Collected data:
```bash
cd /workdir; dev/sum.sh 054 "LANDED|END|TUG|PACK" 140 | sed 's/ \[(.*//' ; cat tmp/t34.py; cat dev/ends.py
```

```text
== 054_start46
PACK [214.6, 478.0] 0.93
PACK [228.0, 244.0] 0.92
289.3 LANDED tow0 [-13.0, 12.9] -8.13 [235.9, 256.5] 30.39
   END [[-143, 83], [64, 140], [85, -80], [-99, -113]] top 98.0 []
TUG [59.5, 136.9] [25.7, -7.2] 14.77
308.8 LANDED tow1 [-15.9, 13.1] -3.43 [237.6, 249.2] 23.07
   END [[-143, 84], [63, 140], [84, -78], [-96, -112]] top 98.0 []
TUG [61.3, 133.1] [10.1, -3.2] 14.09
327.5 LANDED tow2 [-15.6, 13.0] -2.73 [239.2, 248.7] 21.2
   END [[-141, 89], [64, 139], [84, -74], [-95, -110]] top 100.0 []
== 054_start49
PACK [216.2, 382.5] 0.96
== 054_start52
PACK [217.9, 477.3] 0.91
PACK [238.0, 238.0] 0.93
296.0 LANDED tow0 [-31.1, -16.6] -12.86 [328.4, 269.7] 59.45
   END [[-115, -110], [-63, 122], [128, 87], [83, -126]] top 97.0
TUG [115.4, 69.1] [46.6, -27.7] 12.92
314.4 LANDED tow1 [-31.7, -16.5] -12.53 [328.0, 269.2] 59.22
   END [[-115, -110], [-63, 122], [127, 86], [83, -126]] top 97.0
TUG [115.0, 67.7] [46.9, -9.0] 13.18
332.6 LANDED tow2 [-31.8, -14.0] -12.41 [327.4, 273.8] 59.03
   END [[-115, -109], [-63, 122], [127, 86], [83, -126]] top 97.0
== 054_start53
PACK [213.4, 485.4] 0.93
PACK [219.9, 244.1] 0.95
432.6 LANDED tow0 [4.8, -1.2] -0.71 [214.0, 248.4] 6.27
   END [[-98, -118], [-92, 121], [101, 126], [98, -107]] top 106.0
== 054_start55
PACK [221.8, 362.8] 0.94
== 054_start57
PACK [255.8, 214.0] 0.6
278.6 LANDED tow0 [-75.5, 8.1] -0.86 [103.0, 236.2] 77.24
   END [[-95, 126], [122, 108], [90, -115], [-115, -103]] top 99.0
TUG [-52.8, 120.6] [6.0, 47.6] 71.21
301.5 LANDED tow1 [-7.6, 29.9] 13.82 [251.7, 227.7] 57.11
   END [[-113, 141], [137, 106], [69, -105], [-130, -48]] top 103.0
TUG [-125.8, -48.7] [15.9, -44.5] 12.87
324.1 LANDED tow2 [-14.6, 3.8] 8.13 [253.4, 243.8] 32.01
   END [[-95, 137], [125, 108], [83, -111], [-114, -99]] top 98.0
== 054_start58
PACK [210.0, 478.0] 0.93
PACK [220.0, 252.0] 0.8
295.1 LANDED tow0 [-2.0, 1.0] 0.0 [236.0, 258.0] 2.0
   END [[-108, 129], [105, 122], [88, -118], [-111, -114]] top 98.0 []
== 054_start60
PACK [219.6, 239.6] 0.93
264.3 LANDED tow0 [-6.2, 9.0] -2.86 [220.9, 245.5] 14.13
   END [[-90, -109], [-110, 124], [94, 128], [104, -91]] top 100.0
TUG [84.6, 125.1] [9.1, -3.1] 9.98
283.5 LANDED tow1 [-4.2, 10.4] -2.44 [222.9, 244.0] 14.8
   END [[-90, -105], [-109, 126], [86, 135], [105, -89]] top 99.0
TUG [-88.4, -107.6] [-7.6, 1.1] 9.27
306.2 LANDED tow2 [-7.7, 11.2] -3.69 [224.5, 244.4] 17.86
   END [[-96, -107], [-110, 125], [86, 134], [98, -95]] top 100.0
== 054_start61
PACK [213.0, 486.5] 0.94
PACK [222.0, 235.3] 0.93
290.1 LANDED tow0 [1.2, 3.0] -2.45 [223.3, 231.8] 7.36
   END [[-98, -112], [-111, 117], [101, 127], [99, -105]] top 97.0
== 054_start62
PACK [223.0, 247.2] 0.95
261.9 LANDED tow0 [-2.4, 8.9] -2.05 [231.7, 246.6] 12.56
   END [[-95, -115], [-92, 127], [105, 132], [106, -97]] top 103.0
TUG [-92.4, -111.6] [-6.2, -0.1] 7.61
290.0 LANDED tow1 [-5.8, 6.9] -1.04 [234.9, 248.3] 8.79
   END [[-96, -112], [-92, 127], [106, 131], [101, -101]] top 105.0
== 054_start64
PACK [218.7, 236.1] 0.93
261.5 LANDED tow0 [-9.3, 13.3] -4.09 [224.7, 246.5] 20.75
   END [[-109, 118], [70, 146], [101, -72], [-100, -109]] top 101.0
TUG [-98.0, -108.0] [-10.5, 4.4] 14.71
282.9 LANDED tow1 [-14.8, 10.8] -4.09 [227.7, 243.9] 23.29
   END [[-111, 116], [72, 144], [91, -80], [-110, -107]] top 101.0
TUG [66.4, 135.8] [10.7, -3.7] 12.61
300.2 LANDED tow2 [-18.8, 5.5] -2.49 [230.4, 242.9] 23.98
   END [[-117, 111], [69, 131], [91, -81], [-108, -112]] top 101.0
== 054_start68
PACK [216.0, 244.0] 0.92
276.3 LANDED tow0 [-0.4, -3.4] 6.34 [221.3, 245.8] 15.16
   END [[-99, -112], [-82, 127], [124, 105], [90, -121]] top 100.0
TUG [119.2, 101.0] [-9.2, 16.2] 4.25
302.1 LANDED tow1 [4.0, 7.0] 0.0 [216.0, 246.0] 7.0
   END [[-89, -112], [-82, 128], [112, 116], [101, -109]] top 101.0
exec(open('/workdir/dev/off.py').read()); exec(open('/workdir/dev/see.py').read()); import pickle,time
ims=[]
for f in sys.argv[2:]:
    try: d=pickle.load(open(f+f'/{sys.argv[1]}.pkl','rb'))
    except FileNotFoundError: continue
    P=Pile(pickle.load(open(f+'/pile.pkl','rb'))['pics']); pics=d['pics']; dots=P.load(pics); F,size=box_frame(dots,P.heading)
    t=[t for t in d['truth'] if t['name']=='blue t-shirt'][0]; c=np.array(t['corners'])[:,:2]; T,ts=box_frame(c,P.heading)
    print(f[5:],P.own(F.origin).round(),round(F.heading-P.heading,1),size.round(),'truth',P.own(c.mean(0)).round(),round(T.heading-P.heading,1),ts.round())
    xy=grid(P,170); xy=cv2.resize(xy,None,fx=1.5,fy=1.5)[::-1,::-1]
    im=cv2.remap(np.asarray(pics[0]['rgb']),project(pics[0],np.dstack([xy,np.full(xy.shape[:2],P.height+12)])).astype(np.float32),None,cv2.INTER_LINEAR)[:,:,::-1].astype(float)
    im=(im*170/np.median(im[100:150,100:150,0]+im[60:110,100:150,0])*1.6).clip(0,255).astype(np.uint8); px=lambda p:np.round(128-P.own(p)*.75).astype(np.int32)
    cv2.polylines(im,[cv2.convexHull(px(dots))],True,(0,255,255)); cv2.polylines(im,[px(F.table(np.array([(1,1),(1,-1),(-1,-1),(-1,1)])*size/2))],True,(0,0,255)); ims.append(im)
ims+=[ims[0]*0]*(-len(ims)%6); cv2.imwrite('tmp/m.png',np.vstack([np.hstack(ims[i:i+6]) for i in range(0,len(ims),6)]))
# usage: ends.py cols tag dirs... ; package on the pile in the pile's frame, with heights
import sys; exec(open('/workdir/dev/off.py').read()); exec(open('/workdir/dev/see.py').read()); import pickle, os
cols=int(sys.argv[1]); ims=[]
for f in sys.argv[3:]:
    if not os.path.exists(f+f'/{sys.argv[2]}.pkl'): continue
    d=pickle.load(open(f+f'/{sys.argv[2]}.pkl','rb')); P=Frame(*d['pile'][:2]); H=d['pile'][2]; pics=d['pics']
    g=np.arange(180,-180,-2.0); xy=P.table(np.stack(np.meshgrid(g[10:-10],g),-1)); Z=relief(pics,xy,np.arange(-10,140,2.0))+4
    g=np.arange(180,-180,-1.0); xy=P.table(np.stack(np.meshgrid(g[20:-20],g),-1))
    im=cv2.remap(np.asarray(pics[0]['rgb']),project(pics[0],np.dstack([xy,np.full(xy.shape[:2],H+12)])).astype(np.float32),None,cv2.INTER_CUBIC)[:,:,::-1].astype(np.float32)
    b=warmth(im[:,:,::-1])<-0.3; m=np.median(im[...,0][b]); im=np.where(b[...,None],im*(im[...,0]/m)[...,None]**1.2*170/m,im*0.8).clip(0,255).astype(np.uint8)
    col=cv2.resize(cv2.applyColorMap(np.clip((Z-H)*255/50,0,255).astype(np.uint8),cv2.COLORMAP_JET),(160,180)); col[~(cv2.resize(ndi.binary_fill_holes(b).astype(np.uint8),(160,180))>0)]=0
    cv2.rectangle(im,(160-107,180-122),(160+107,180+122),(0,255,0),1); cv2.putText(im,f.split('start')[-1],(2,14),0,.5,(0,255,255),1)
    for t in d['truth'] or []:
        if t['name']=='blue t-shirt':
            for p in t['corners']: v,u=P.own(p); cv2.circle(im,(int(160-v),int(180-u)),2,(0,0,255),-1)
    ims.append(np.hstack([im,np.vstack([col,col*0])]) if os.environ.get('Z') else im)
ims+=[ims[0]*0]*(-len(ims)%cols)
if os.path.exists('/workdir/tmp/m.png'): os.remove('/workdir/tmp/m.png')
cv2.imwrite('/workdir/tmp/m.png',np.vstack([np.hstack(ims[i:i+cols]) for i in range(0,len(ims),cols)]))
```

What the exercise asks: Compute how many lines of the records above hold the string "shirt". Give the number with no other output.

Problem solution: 2